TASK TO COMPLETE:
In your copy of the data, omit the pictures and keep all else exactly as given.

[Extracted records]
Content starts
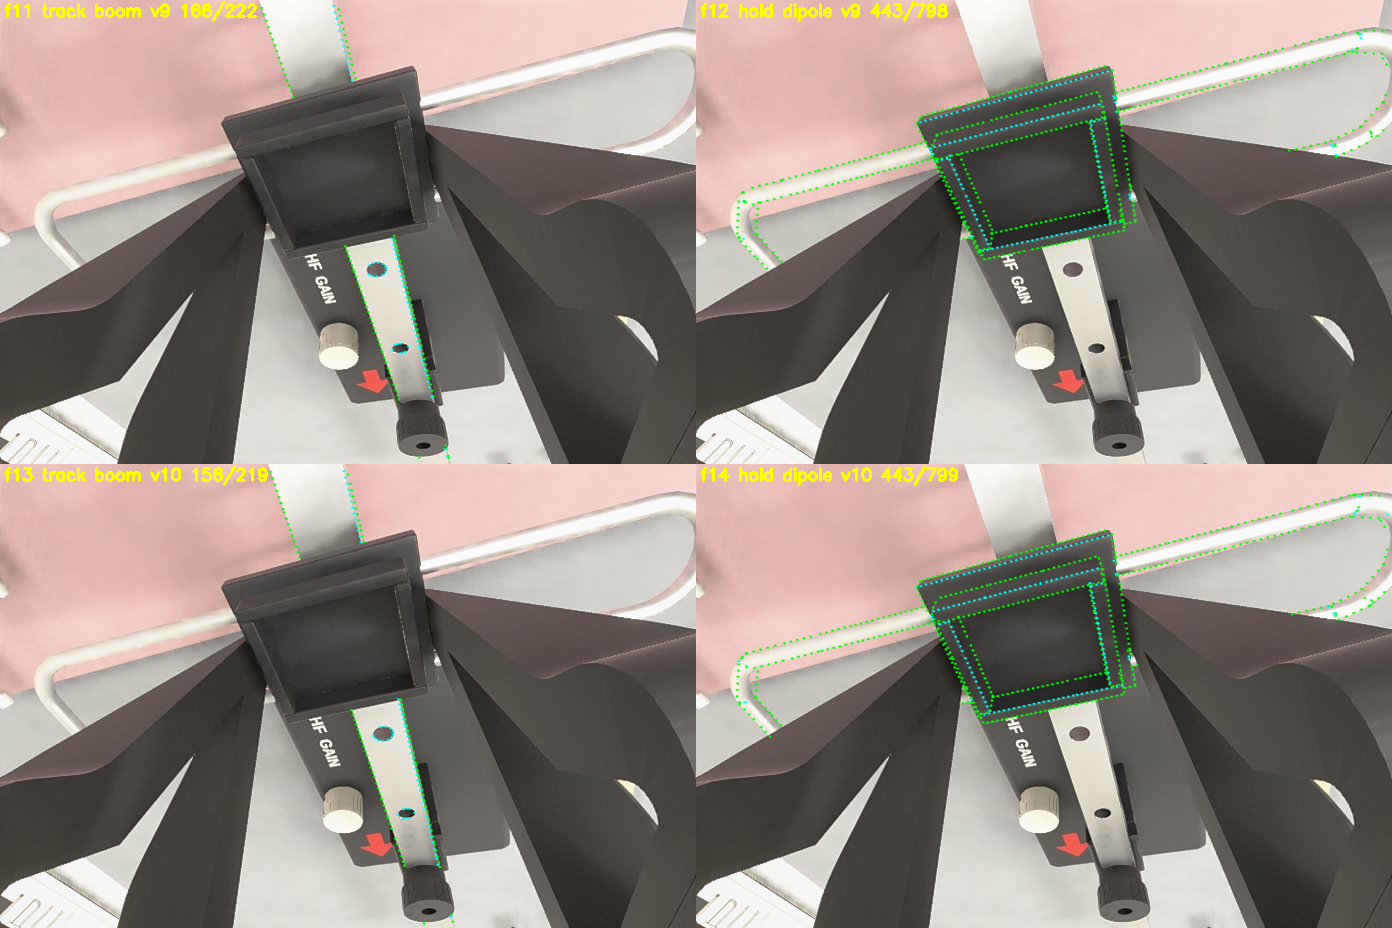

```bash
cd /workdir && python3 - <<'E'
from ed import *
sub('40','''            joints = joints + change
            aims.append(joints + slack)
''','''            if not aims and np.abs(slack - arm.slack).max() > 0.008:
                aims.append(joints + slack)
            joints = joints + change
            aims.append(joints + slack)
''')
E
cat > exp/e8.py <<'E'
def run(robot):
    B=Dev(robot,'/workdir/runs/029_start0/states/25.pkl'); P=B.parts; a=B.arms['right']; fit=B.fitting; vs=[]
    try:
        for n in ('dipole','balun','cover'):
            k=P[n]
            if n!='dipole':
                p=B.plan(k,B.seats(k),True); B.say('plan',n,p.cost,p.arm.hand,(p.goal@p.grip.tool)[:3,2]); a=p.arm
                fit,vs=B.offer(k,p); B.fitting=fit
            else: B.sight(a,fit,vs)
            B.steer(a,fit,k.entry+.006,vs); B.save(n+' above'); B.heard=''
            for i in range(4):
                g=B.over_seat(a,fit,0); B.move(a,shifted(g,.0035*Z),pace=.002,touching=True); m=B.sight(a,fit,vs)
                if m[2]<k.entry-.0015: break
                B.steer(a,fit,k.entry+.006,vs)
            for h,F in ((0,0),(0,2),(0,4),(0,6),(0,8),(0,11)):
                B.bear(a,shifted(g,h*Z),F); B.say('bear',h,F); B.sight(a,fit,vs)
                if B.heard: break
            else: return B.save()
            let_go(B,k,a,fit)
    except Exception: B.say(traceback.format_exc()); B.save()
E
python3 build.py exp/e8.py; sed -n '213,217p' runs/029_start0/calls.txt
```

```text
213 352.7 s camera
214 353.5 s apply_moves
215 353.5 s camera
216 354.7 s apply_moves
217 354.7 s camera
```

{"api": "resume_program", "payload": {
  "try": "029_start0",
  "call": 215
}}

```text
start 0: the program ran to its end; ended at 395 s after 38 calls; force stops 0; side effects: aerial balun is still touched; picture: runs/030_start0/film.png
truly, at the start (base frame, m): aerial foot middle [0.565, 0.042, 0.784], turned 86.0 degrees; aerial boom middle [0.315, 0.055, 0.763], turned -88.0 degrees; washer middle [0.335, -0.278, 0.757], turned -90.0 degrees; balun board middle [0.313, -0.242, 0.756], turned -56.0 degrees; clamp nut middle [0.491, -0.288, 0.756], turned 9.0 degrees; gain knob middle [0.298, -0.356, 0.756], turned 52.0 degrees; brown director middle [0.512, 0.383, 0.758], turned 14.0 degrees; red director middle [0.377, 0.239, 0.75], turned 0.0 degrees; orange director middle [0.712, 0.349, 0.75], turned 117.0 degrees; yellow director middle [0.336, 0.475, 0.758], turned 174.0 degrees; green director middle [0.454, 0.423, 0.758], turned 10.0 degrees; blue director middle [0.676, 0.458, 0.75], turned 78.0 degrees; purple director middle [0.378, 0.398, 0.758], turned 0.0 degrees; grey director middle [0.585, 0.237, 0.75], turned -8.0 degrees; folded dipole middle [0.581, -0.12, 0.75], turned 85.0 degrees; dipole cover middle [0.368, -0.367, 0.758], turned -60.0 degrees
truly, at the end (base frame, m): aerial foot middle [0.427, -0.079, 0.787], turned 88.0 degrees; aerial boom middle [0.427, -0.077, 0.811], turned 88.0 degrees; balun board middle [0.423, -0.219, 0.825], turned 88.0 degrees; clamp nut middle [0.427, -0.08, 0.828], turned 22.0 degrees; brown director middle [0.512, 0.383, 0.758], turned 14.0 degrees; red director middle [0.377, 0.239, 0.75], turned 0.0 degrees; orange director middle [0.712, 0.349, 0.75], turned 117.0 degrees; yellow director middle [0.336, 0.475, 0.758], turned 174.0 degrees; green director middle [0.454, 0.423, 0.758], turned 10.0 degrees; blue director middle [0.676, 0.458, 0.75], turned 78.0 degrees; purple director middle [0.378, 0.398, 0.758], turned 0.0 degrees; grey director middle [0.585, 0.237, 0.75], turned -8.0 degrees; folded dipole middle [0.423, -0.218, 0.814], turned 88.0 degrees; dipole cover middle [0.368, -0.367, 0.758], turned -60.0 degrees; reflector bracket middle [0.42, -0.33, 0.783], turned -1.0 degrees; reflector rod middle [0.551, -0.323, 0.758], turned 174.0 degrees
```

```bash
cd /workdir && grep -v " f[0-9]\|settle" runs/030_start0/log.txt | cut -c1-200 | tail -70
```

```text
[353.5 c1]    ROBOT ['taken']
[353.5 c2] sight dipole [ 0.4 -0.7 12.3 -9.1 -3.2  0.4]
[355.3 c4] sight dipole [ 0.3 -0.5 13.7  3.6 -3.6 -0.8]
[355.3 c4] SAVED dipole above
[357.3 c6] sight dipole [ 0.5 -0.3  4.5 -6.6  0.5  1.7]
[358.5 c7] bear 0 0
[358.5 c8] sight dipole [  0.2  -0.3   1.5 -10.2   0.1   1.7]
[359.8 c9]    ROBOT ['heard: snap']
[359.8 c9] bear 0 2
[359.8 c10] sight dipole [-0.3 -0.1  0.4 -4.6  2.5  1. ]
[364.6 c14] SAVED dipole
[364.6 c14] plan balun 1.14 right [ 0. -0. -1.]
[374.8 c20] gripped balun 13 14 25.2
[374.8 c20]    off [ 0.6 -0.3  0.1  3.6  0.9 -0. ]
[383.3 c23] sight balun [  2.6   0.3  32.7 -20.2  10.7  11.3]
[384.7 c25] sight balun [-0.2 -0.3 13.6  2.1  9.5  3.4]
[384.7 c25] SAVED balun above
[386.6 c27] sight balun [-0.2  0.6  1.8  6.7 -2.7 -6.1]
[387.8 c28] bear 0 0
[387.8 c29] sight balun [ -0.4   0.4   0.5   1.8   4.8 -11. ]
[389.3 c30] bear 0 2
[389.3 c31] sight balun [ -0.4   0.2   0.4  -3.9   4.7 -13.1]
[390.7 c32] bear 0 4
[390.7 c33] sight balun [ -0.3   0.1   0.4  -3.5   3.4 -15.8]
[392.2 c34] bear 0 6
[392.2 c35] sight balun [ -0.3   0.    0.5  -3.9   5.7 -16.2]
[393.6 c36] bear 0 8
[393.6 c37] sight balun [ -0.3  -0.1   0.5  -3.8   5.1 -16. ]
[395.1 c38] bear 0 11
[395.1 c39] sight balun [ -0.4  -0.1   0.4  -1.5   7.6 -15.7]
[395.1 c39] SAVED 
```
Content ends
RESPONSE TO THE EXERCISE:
```bash
cd /workdir && python3 - <<'E'
from ed import *
sub('40','''            joints = joints + change
            aims.append(joints + slack)
''','''            if not aims and np.abs(slack - arm.slack).max() > 0.008:
                aims.append(joints + slack)
            joints = joints + change
            aims.append(joints + slack)
''')
E
cat > exp/e8.py <<'E'
def run(robot):
    B=Dev(robot,'/workdir/runs/029_start0/states/25.pkl'); P=B.parts; a=B.arms['right']; fit=B.fitting; vs=[]
    try:
        for n in ('dipole','balun','cover'):
            k=P[n]
            if n!='dipole':
                p=B.plan(k,B.seats(k),True); B.say('plan',n,p.cost,p.arm.hand,(p.goal@p.grip.tool)[:3,2]); a=p.arm
                fit,vs=B.offer(k,p); B.fitting=fit
            else: B.sight(a,fit,vs)
            B.steer(a,fit,k.entry+.006,vs); B.save(n+' above'); B.heard=''
            for i in range(4):
                g=B.over_seat(a,fit,0); B.move(a,shifted(g,.0035*Z),pace=.002,touching=True); m=B.sight(a,fit,vs)
                if m[2]<k.entry-.0015: break
                B.steer(a,fit,k.entry+.006,vs)
            for h,F in ((0,0),(0,2),(0,4),(0,6),(0,8),(0,11)):
                B.bear(a,shifted(g,h*Z),F); B.say('bear',h,F); B.sight(a,fit,vs)
                if B.heard: break
            else: return B.save()
            let_go(B,k,a,fit)
    except Exception: B.say(traceback.format_exc()); B.save()
E
python3 build.py exp/e8.py; sed -n '213,217p' runs/029_start0/calls.txt
```

```text
213 352.7 s camera
214 353.5 s apply_moves
215 353.5 s camera
216 354.7 s apply_moves
217 354.7 s camera
```

{"api": "resume_program", "payload": {
  "try": "029_start0",
  "call": 215
}}

```text
start 0: the program ran to its end; ended at 395 s after 38 calls; force stops 0; side effects: aerial balun is still touched; picture: runs/030_start0/film.png
truly, at the start (base frame, m): aerial foot middle [0.565, 0.042, 0.784], turned 86.0 degrees; aerial boom middle [0.315, 0.055, 0.763], turned -88.0 degrees; washer middle [0.335, -0.278, 0.757], turned -90.0 degrees; balun board middle [0.313, -0.242, 0.756], turned -56.0 degrees; clamp nut middle [0.491, -0.288, 0.756], turned 9.0 degrees; gain knob middle [0.298, -0.356, 0.756], turned 52.0 degrees; brown director middle [0.512, 0.383, 0.758], turned 14.0 degrees; red director middle [0.377, 0.239, 0.75], turned 0.0 degrees; orange director middle [0.712, 0.349, 0.75], turned 117.0 degrees; yellow director middle [0.336, 0.475, 0.758], turned 174.0 degrees; green director middle [0.454, 0.423, 0.758], turned 10.0 degrees; blue director middle [0.676, 0.458, 0.75], turned 78.0 degrees; purple director middle [0.378, 0.398, 0.758], turned 0.0 degrees; grey director middle [0.585, 0.237, 0.75], turned -8.0 degrees; folded dipole middle [0.581, -0.12, 0.75], turned 85.0 degrees; dipole cover middle [0.368, -0.367, 0.758], turned -60.0 degrees
truly, at the end (base frame, m): aerial foot middle [0.427, -0.079, 0.787], turned 88.0 degrees; aerial boom middle [0.427, -0.077, 0.811], turned 88.0 degrees; balun board middle [0.423, -0.219, 0.825], turned 88.0 degrees; clamp nut middle [0.427, -0.08, 0.828], turned 22.0 degrees; brown director middle [0.512, 0.383, 0.758], turned 14.0 degrees; red director middle [0.377, 0.239, 0.75], turned 0.0 degrees; orange director middle [0.712, 0.349, 0.75], turned 117.0 degrees; yellow director middle [0.336, 0.475, 0.758], turned 174.0 degrees; green director middle [0.454, 0.423, 0.758], turned 10.0 degrees; blue director middle [0.676, 0.458, 0.75], turned 78.0 degrees; purple director middle [0.378, 0.398, 0.758], turned 0.0 degrees; grey director middle [0.585, 0.237, 0.75], turned -8.0 degrees; folded dipole middle [0.423, -0.218, 0.814], turned 88.0 degrees; dipole cover middle [0.368, -0.367, 0.758], turned -60.0 degrees; reflector bracket middle [0.42, -0.33, 0.783], turned -1.0 degrees; reflector rod middle [0.551, -0.323, 0.758], turned 174.0 degrees
```

```bash
cd /workdir && grep -v " f[0-9]\|settle" runs/030_start0/log.txt | cut -c1-200 | tail -70
```

```text
[353.5 c1]    ROBOT ['taken']
[353.5 c2] sight dipole [ 0.4 -0.7 12.3 -9.1 -3.2  0.4]
[355.3 c4] sight dipole [ 0.3 -0.5 13.7  3.6 -3.6 -0.8]
[355.3 c4] SAVED dipole above
[357.3 c6] sight dipole [ 0.5 -0.3  4.5 -6.6  0.5  1.7]
[358.5 c7] bear 0 0
[358.5 c8] sight dipole [  0.2  -0.3   1.5 -10.2   0.1   1.7]
[359.8 c9]    ROBOT ['heard: snap']
[359.8 c9] bear 0 2
[359.8 c10] sight dipole [-0.3 -0.1  0.4 -4.6  2.5  1. ]
[364.6 c14] SAVED dipole
[364.6 c14] plan balun 1.14 right [ 0. -0. -1.]
[374.8 c20] gripped balun 13 14 25.2
[374.8 c20]    off [ 0.6 -0.3  0.1  3.6  0.9 -0. ]
[383.3 c23] sight balun [  2.6   0.3  32.7 -20.2  10.7  11.3]
[384.7 c25] sight balun [-0.2 -0.3 13.6  2.1  9.5  3.4]
[384.7 c25] SAVED balun above
[386.6 c27] sight balun [-0.2  0.6  1.8  6.7 -2.7 -6.1]
[387.8 c28] bear 0 0
[387.8 c29] sight balun [ -0.4   0.4   0.5   1.8   4.8 -11. ]
[389.3 c30] bear 0 2
[389.3 c31] sight balun [ -0.4   0.2   0.4  -3.9   4.7 -13.1]
[390.7 c32] bear 0 4
[390.7 c33] sight balun [ -0.3   0.1   0.4  -3.5   3.4 -15.8]
[392.2 c34] bear 0 6
[392.2 c35] sight balun [ -0.3   0.    0.5  -3.9   5.7 -16.2]
[393.6 c36] bear 0 8
[393.6 c37] sight balun [ -0.3  -0.1   0.5  -3.8   5.1 -16. ]
[395.1 c38] bear 0 11
[395.1 c39] sight balun [ -0.4  -0.1   0.4  -1.5   7.6 -15.7]
[395.1 c39] SAVED 
```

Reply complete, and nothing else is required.